Lessons In Modern Feminism From NYC's Coolest Entrepreneurs

We're going to call a spade a spade here, dear reader: As much advancement as we've seen for womenkind in the last century, we're still not satisfied. Sure, record numbers of us are kicking ass in the workplace, but we're still being stifled by lesser pay and an overarching inequality. While many have attempted to right this wrong, few are doing it in as innovative a way as Rachel Sklar and Glynnis MacNicol, founders of the email listserv and Web community TheLi.st. (Think of it as a sort of LinkedIn-meets-Facebook, all with the goal of helping women help each other.)

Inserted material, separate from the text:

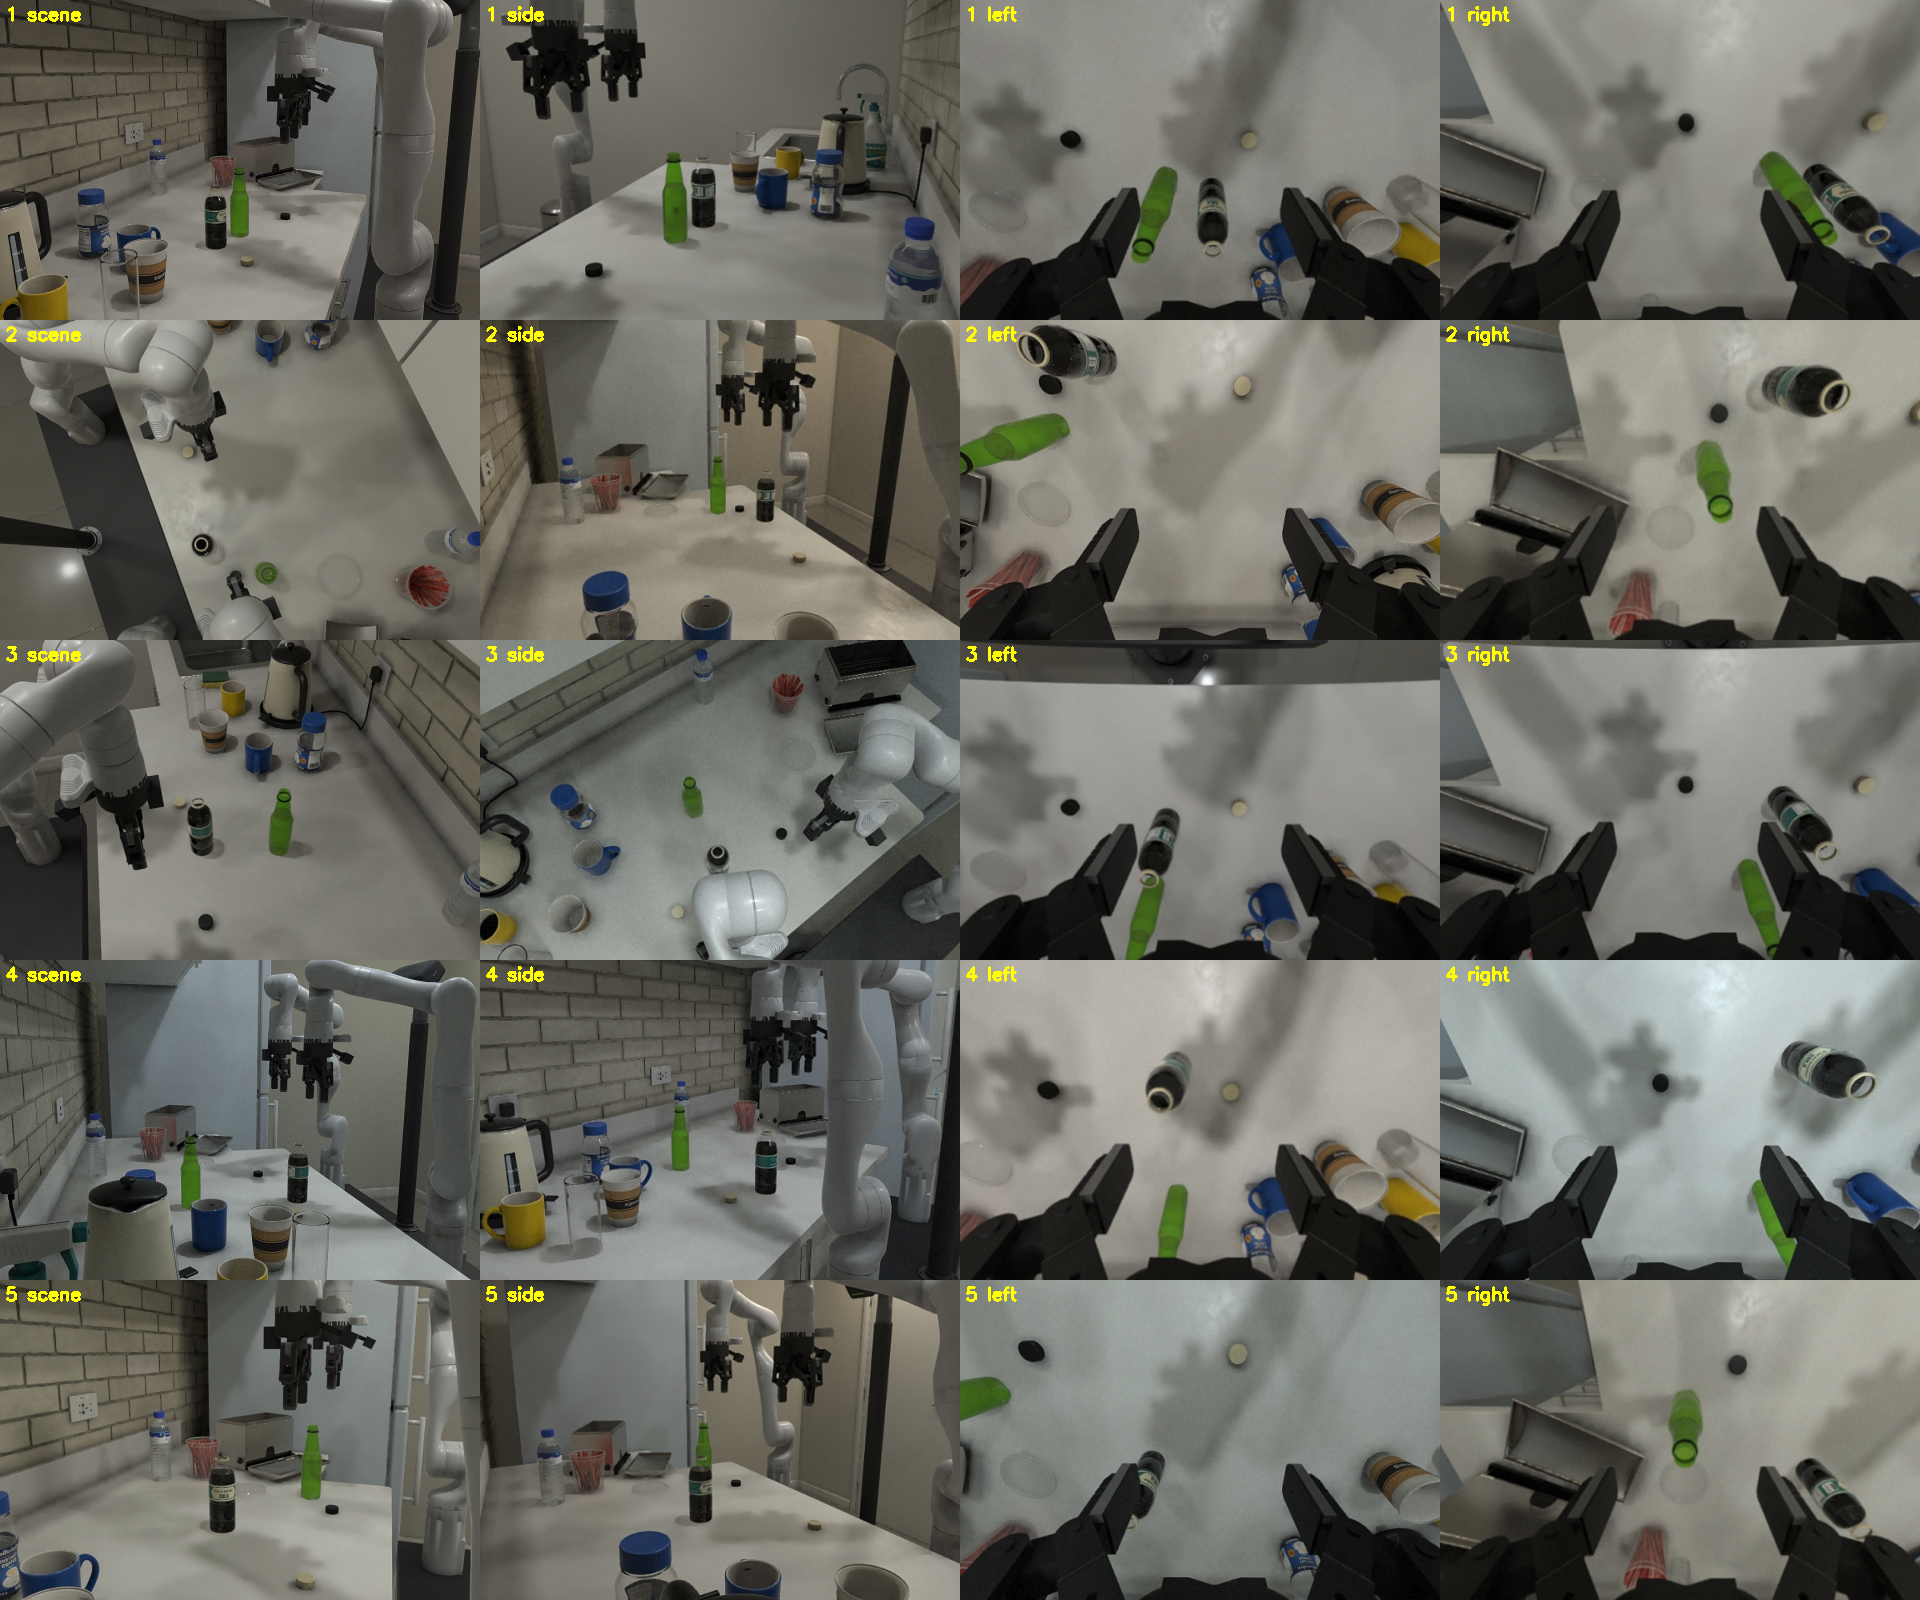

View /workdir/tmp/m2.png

"There is a lot of money to be made by taking women seriously," said MacNicol (left) when we visited their downtown Manhattan corner office. "We dare to be proof of that philosophy." While their company may still be getting off the ground (thanks in large part to some lucrative new funding), the cofounders are very much successes in their own right — Sklar, a self-described "Agitatrix" (our new favorite term), is a lawyer-turned-media-writer-turned tech superstar, and helped to launch Huffington Post and Mediaite; MacNicol is a seasoned media vet who's written for everything from HuffPo to FishbowlNY. And for all of their experience, they've got spunk and go-getter-ness twofold — something they're working to impart on the rest of us ladies.
When it comes to career advice, the entrepreneurs can't stress enough the importance of valuing yourself. "The biggest problem we see [with women] is not knowing the value you bring to something and being afraid of seeming pushy," says Sklar. "A lot of it is the tacit assumption that women are more likely to help, and that it is their role to help." You probably know just the feeling — we're ingrained with the need to constantly go the extra mile; and while overachieving is a great thing, we have to get used to making our talents and success known. "Don't be scared to be vocal about what you're doing," says MacNicol. "Women tend to think our accomplishments will be recognized just implicitly, and men do not do that. It's important to articulate exactly what you're doing well."
While the work of TheLi.st (and its non-profit arm Change The Ratio) isn't a lesson in how women can be more like men (far from it), there are some things we can learn from the other half. The idea of the ol' boys club may seem like a sexist, played-out affair, there's no denying that our male counterparts seriously capitalize on relationships they have with other successful men, and that translates to big promotions and even bigger salaries. Just look at Obama and his golf partners. "It's unfortunate that the phrase 'bro-ing out' is gendered, because we need to be 'bro-ing out' all the time with our ladies," says Sklar. "But there's no 'lady-ing out' — it's interesting that the language of power is still a masculine one. We're really trying to upend that in every way we can."
Of course, as much as we all desire to have an even playing field with our male counterparts at work, we can't discount the fact that many of us will end up juggling career and family responsibilities (if we aren't already) — which is why it's up to us to find the new normal that lets us reap satisfaction from all aspects of our lives. We no longer fit neatly into the boxes of "career woman" or "stay-at-home mom," and that's a truly wonderful thing. "I actually think women are very entrepreneurial across the board because of all they have to juggle," says Sklar. "It’s more like being a MacGyver — which is why I think a lot of women come back to starting their own business later in life, particularly stay-at-home moms. If they had a career and now they’re home and they realize, ‘Huh, why doesn't someone do this or that? I'm going to do that."
So far, TheLi.st's formula of empowering and informing women while giving them the infrastructure to network and build relationships and businesses seems to be working. They have a laundry list of success stories that have been borne out of connections made on the site and at events. But, what does true success for the company mean for MacNicol and Sklar? "I think that Gloria Steinem mentioned way back when that the goal of this is to not be necessary at some point," says MacNicol. "I’m not sure that networking will never not be necessary, but the goal is if women find that they don’t need the help, that’s great. Until then, we're capitalizing on women who are higher up reaching a hand back down the ladder to help out."
It may seem to some that TheLi.st is focused solely on helping women become successful in the traditional sense of the word, but its aspirations run much deeper. Raising the income level for working women may be the easiest aspect to codify, but this goes above and beyond the boardroom — money is just a stepping stone. "Money is power and autonomy," says Sklar. "And I want women to be able to have the freedom to do whatever it is they want to do without being stuck and trapped." Hear, hear.